Mechanism of DNA Replication

  • Steps Involved:
  1. Initiation: Helicase unwinds the DNA at the origin.
  2. Binding Proteins: Single-stranded binding proteins stabilize the unwound strands.
  3. Topoisomerase: Relieves tension ahead of the replication fork by snipping the backbone.
  4. Primase: Synthesizes an RNA primer to initiate new strand.
  5. DNA Polymerase III: Attaches new nucleotides in 5’ to 3’ direction.
  6. Sliding Clamp: Holds DNA polymerase in place.
  7. DNA Polymerase I: Replaces RNA nucleotides with DNA nucleotides on lagging strand.
  8. Ligase: Joins Okazaki fragments together.

Origins of Replication

  • Replication starts at multiple sites along the DNA, with both strands replicated simultaneously.

Telomeres and Cell Lifespans

  • Challenges with DNA Ends:
    • DNA polymerase can only add nucleotides to existing strands.
    • Primers, which are essential for starting replication, are typically RNA and must be replaced.
    • There will be gaps after primer removal at the very ends of DNA.

Telomeres

  • Structure:
    • DNA ends feature repeating sequences known as telomeres (e.g., 5’-TTAGGG-3’).
    • Typically, 100-1000 telomere repetitions occur per DNA strand.
  • Function:
    • With each replication, one telomere unit may be lost, allowing for many divisions before affecting the critical DNA sequences.

Telomerase

  • Functionality:
    • Contains an RNA portion with telomeric sequences.
    • Adds telomeres back onto the ends of the DNA.
    • Inactive in most somatic cells, active in rapidly dividing cells (embryonic and germ cells).
    • Often reactivated in cancer cells, enabling unlimited division.

DNA Repair Mechanisms

  • Importance of Repair:
    • Errors in DNA copying can potentially lead to mutations.
  • Proofreading by DNA Polymerase:
    • Accidental mismatches are corrected during DNA replication.
  • Base-Pair Mismatch Repair:
    • Following replication, mismatches detected by nucleases that excise the error; DNA polymerase fills in the gaps and ligase seals them.
  • Example of Damage:
    • Thymine dimers caused by UV exposure, relevant to skin cancer risk, with approximately 100 dimers formed per second of UV exposure if uncorrected.

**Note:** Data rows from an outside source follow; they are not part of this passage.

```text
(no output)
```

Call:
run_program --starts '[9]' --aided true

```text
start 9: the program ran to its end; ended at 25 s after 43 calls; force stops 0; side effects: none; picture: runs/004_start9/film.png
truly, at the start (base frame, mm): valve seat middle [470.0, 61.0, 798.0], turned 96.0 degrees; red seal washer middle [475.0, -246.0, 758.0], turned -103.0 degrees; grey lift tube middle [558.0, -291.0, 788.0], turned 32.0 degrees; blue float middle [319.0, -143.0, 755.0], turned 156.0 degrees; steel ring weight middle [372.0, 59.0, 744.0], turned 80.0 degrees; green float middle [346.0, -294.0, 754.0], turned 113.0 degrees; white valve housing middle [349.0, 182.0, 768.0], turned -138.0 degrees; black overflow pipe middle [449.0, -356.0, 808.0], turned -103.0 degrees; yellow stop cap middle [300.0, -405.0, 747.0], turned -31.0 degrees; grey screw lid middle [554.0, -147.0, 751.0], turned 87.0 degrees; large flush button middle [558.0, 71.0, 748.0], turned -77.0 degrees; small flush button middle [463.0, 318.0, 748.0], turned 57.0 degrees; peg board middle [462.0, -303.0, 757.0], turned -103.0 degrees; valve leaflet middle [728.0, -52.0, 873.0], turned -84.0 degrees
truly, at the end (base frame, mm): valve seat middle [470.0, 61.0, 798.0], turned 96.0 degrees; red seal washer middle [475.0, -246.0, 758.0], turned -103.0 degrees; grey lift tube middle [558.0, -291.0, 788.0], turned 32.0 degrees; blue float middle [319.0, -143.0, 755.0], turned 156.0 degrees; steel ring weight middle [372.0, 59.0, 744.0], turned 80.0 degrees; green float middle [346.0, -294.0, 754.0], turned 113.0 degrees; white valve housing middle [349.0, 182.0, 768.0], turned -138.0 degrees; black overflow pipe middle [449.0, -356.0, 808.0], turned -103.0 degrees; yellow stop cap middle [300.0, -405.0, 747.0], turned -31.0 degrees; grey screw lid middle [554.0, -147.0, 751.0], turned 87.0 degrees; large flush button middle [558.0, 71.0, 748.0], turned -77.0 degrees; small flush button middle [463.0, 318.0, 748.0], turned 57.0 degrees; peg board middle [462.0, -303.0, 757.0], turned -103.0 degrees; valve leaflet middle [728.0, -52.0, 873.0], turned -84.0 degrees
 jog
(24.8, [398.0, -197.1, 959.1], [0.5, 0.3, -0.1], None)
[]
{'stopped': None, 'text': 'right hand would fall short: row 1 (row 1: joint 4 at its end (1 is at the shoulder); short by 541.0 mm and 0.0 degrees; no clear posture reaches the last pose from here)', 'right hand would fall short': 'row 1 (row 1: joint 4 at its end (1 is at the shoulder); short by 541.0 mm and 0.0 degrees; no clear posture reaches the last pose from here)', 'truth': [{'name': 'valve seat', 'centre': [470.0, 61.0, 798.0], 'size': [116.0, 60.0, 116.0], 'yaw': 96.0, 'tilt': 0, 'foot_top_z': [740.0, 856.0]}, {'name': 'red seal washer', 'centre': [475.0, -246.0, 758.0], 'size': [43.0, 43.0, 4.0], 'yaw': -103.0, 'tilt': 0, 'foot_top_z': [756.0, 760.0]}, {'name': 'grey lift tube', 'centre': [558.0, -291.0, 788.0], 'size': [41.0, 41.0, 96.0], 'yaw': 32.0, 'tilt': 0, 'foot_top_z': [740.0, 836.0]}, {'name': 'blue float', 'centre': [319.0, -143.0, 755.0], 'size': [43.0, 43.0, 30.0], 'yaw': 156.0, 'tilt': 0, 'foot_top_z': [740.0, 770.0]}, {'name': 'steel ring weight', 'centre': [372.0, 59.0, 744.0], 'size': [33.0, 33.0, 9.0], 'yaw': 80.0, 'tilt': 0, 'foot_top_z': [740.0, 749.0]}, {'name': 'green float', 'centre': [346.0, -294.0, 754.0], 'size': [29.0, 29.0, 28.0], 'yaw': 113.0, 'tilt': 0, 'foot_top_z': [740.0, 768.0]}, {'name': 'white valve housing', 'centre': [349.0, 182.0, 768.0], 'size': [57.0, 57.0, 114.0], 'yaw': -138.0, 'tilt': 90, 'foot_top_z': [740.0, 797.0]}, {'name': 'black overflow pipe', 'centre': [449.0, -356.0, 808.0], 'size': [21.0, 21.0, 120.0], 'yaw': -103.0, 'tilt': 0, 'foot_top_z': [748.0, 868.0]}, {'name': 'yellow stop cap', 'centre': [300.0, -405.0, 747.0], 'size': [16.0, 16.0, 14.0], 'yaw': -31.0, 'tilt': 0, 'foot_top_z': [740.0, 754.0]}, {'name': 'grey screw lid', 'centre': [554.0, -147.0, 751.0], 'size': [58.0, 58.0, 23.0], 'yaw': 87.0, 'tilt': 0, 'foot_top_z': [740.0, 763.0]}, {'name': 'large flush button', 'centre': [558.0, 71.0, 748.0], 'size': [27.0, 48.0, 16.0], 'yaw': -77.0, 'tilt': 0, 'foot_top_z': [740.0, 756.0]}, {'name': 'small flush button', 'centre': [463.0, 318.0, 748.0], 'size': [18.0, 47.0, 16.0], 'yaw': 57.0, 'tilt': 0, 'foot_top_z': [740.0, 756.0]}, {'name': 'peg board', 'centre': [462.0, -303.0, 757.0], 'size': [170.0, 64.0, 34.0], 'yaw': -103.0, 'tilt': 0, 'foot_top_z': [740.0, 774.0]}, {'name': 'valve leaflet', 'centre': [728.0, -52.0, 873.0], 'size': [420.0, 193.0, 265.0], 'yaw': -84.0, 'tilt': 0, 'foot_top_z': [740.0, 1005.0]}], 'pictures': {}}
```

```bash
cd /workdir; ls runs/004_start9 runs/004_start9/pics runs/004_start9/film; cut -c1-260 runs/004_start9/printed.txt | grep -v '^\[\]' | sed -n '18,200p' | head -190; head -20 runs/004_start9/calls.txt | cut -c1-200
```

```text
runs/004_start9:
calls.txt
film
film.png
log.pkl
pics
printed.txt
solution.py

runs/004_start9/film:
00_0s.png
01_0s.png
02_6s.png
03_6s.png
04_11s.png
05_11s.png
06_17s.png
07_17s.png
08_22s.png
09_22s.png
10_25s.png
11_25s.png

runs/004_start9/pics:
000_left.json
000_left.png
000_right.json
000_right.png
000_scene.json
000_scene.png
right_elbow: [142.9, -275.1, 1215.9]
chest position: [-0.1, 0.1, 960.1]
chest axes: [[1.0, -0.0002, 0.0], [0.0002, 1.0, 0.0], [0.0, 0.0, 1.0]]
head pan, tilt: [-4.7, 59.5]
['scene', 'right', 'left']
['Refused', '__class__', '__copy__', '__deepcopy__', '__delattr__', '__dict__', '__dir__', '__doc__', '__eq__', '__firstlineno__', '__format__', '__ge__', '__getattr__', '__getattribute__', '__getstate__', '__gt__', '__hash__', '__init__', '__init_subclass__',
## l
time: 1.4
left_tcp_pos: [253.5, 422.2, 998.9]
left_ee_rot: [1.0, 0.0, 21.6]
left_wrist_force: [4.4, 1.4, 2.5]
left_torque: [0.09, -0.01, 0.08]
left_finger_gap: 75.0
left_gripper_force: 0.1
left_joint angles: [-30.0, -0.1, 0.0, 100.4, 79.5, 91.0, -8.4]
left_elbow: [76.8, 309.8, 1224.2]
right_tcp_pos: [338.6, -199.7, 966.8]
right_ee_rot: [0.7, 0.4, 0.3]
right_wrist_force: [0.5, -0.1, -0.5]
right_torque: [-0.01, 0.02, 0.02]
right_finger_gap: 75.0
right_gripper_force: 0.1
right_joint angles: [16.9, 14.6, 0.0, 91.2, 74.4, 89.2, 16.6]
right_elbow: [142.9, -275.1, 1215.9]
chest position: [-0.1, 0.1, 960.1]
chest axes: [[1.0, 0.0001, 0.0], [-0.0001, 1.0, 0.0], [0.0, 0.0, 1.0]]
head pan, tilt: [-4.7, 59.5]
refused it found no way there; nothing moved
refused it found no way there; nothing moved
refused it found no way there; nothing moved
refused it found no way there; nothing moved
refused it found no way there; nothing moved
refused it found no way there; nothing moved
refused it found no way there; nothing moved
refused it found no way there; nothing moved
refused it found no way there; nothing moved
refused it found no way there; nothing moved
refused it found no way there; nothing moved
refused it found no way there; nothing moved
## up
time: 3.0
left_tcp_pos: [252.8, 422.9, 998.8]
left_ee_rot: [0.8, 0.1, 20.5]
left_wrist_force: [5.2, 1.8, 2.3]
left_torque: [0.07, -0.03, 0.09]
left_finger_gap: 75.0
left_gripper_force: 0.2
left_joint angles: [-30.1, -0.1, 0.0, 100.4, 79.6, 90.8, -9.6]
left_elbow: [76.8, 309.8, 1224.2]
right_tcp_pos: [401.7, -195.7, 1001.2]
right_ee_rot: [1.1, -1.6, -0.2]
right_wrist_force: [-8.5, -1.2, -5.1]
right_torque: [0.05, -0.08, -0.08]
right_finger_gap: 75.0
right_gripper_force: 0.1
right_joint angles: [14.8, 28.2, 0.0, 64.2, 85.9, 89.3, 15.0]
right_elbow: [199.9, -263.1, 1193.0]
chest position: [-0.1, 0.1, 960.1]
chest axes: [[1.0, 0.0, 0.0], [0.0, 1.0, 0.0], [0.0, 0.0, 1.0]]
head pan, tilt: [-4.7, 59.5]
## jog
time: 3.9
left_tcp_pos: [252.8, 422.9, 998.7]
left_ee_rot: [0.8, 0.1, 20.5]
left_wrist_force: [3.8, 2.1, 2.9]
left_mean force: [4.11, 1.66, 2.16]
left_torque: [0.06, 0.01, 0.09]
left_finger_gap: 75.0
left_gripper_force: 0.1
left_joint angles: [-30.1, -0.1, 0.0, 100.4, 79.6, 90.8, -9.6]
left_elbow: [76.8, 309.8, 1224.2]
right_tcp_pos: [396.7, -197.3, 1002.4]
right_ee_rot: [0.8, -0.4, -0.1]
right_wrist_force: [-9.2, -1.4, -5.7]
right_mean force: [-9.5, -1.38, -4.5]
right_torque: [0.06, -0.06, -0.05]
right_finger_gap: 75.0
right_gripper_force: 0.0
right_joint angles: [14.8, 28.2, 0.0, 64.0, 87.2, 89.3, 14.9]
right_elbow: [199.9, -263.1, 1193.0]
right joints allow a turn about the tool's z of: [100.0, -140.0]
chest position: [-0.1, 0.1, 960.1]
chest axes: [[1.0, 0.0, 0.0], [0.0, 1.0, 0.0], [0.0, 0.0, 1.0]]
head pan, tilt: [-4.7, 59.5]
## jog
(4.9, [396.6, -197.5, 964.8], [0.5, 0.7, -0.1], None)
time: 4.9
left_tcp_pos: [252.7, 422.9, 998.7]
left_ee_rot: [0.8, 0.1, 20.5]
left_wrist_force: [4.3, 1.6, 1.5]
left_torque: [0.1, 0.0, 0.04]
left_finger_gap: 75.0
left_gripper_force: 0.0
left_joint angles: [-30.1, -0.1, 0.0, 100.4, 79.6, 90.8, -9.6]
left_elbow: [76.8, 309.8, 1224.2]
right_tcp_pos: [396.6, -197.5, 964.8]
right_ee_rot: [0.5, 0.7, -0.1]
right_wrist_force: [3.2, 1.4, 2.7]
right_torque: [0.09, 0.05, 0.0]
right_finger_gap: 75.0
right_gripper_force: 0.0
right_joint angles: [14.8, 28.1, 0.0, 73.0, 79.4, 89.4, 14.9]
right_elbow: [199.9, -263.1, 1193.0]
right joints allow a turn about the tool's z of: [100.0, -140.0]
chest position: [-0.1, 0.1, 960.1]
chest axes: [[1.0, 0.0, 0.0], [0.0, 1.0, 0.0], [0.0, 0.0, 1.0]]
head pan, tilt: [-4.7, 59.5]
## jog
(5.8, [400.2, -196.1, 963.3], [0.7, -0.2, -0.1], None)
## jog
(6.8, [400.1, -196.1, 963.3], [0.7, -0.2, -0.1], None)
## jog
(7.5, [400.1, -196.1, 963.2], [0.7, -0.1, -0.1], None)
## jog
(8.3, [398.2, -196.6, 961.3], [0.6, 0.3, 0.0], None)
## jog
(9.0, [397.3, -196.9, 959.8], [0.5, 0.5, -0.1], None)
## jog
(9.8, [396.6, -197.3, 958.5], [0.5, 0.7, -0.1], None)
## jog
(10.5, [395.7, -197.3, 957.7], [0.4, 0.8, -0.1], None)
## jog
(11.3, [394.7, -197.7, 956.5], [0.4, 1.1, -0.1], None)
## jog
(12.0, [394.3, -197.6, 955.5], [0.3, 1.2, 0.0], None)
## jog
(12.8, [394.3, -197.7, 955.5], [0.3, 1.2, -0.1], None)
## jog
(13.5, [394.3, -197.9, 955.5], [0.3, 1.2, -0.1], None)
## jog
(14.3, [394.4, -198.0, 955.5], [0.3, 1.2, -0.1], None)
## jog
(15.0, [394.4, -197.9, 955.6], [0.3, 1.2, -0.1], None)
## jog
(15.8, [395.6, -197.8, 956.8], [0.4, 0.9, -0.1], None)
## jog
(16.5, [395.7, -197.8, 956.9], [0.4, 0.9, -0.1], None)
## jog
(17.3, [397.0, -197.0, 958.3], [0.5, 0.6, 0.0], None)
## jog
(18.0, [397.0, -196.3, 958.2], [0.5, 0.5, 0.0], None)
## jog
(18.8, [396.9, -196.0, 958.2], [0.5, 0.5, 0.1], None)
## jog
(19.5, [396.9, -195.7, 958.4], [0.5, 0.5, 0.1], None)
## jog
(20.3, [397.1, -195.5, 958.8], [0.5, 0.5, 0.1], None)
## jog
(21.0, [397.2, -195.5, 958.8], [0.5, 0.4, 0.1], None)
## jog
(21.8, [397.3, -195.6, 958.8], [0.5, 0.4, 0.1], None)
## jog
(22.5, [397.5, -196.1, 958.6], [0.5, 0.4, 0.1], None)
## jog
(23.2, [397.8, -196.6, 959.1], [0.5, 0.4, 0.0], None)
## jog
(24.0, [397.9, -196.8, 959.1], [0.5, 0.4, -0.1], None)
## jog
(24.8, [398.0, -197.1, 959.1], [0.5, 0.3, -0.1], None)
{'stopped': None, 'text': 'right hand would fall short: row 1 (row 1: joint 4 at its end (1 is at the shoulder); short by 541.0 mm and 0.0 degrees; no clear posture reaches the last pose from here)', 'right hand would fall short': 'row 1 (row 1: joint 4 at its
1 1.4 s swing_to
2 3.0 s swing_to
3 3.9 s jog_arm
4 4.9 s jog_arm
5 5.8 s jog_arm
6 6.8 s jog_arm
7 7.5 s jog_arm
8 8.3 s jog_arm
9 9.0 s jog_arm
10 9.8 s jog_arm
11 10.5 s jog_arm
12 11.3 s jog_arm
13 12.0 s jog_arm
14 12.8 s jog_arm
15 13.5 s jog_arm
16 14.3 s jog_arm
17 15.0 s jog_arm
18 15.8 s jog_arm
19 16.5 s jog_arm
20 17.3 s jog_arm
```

Review of Repair Efficiency

  • Base-pair mismatch repair results in maintaining very low error rates (1 in a billion base pairs), showcasing the efficiency of DNA repair mechanisms.
  • Conservation: The repair mechanisms have been conserved through evolutionary history, detectable across a range of organisms including bacteria, yeast, and humans.

Summary on Key Concepts

  • Understanding Replication Differences:
    • The leading and lagging strands are synthesized differently due to antiparallel structure and the nature of DNA polymerase's activity.
  • Repair and Lifespan:
    • The role of telomeres and telomerase in maintaining chromosome integrity over cell lifespans plays a crucial part in aging and cancer biology.